The Society supports the deregulation of the Australian Industrial Relations System, including the abolition of the award system, the widespread use of individual employment contracts and the lowering of minimum wages. The Society only believes in limited labour market regulation, as it believes that excessive minimum wages[7] and job security lead to higher unemployment and lower productivity. Since its inception, the Society has advocated what it views as reform of the labour market in order to ensure what it views as Australia's international competitiveness and prosperity. On its website, the Society lists its aims and objectives:

  1. To promote discussion about the operation of industrial relations in Australia including the system of determining wages and other conditions of employment.
  2. To promote the rule of law with respect to employers and employee organisations alike.
  3. To promote reform of the current wage-fixing system.
  4. To support the necessity for labour relations to be conducted in such a way as to promote economic development in Australia.

Politics

The Society has strong ties with the Liberal Party of Australia.

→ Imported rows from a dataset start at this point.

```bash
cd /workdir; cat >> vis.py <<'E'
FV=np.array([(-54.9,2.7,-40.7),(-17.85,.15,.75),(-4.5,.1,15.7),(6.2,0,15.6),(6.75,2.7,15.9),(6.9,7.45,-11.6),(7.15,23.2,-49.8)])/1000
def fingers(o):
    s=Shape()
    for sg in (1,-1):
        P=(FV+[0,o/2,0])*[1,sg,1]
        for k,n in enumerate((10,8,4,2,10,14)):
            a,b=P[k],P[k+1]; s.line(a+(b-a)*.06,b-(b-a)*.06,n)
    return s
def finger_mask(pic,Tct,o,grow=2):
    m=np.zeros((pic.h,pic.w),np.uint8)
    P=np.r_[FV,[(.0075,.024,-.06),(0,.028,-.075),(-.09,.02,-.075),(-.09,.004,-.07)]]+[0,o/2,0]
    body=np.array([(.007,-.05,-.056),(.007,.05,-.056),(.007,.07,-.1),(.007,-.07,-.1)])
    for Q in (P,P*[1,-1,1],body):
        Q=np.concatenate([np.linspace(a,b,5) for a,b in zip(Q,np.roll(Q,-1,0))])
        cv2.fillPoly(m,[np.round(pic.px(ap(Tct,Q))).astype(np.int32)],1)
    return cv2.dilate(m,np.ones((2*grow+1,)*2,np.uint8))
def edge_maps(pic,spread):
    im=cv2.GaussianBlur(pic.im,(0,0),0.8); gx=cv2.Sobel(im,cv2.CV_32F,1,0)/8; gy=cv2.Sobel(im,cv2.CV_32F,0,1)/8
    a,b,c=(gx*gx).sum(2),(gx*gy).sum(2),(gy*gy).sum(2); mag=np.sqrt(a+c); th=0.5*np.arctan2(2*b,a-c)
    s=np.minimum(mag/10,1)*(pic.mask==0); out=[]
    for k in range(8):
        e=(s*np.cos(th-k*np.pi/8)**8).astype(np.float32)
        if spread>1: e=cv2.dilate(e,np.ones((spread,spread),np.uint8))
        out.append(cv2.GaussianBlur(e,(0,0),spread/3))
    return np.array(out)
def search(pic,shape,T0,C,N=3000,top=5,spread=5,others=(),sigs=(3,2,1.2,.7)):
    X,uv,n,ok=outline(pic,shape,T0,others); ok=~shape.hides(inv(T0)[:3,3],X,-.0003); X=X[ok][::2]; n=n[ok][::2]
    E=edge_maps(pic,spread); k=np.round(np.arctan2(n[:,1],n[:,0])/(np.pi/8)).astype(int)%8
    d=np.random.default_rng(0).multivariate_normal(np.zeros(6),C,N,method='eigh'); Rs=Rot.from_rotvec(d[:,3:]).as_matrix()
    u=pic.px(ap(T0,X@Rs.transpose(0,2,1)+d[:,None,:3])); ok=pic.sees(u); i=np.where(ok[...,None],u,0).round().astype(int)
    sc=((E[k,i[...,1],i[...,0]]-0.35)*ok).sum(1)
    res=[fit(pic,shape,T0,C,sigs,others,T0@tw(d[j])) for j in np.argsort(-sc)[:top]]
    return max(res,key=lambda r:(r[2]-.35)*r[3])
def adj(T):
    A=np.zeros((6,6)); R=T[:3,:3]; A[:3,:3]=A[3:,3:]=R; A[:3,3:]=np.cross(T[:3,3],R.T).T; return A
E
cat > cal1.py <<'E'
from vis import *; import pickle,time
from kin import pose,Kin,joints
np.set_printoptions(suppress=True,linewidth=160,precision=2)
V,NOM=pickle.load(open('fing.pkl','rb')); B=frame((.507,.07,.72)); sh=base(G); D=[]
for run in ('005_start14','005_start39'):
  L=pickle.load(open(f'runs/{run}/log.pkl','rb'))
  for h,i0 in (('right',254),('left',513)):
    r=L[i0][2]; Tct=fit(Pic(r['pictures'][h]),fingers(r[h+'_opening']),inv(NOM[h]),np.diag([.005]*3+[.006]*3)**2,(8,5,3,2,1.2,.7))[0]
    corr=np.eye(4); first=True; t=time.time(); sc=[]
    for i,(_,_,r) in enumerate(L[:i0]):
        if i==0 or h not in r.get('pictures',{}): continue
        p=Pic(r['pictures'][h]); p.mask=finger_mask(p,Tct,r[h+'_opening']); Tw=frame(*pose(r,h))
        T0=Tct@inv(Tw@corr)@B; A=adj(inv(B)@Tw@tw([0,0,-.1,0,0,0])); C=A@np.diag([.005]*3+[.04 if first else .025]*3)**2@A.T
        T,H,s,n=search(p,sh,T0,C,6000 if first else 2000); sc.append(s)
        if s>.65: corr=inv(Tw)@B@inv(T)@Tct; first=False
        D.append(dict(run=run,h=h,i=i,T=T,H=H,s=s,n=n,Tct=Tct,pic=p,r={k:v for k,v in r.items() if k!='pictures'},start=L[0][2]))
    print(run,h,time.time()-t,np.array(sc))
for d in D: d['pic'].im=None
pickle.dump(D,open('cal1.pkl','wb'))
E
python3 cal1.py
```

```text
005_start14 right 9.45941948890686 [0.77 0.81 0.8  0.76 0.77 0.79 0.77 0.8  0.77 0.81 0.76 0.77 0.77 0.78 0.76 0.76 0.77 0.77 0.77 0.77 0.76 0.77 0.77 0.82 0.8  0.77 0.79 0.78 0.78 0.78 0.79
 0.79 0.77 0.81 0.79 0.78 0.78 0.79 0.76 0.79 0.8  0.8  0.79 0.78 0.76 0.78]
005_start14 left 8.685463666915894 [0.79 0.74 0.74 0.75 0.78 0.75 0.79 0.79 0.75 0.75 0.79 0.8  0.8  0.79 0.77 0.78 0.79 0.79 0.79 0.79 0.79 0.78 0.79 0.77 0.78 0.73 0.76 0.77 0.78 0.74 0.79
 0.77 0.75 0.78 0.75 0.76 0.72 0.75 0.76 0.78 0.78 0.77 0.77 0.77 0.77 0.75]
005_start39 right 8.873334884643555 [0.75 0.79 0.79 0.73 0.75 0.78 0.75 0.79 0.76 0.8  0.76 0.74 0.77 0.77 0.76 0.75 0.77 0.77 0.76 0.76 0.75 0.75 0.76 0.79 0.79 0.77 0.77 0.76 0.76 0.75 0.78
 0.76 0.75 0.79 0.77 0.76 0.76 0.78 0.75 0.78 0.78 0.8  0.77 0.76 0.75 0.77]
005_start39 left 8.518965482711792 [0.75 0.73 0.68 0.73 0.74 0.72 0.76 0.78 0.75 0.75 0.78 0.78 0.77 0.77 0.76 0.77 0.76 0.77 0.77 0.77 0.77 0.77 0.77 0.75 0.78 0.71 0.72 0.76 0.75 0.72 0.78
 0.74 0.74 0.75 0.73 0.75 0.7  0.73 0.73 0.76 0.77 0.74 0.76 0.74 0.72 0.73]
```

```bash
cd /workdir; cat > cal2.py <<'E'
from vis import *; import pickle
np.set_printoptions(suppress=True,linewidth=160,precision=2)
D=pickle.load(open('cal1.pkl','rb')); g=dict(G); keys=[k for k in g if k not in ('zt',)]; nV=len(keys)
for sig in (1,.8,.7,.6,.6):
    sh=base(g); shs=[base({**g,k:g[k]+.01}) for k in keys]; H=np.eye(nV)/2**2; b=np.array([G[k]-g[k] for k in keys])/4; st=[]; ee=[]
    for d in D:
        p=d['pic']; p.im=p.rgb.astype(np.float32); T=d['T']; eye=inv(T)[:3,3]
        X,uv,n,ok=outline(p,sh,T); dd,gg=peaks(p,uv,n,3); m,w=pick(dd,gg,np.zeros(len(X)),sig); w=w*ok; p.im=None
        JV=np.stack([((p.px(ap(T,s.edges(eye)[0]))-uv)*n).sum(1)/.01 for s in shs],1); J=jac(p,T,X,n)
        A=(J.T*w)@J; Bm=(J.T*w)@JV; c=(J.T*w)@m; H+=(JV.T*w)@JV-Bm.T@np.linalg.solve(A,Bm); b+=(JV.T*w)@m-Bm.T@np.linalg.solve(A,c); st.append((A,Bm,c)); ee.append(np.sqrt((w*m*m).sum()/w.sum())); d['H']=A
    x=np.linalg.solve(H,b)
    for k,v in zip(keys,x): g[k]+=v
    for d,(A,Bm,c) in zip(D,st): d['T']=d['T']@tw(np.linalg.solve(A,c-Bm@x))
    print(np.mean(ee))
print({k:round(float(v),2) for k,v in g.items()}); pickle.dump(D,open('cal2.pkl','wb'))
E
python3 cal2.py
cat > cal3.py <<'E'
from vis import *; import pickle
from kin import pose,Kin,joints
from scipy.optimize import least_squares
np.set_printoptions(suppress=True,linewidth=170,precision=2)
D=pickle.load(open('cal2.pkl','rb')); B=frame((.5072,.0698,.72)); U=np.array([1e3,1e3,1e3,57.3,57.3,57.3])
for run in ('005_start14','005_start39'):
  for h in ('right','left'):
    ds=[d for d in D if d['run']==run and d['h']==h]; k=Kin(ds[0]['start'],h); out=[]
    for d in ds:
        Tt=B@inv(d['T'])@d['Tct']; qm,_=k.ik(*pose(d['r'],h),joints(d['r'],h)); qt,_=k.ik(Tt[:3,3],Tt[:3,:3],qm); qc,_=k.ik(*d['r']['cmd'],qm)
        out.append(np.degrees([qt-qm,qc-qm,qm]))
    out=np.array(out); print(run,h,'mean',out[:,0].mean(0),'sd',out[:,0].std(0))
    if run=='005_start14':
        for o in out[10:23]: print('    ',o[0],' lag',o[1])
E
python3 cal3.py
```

For example, former Federal Treasurer Peter Costello was one of the society's founding members.

In 1986, then Prime Minister and former president of the Australian Council of Trade Unions, Bob Hawke, branded the Society as a group of "political troglodytes and economic lunatics".[8]

Former Federal Finance Minister Nick Minchin caused controversy in early 2006 in a speech at a Society function where he told the audience that the coalition "knew its reform to WorkChoices were not popular but the process of change must continue",[9] and that "there is still a long way to go... awards, the IR commission, all the rest of it..."[10] The Australian Labor Party has stated that "We know the HR Nicholls society supports the abolition of awards, supports the abolition of the minimum wage, supports the abolition of the independent umpire, the Industrial Relations Commission".[11]

In 2007, the Society criticised the WorkChoices legislation for creating even more regulation. The Society, which in fact supports deregulation of the labour market to the extent that employers and employees simply form contracts with each other and then deal with any disputes via the courts, admonished the WorkChoices model particularly for its length and the amount of red tape, claiming it was "all about regulation" and comparing it to the "old Soviet system of command and control", as well as on federalist grounds saying "This attempt on his part to diminish the role of the states, to concentrate all power in Canberra, is very much to Australia's detriment".[12] Society President Ray Evans stated that in creating WorkChoices "John Howard has assumed an omnipotence that Labor will inherit and to which no mortal should aspire. It will end in tears."[13] Des Moore stated on behalf of the Society that "The HR Nicholls Society is very disappointed with the work choices changes."[14]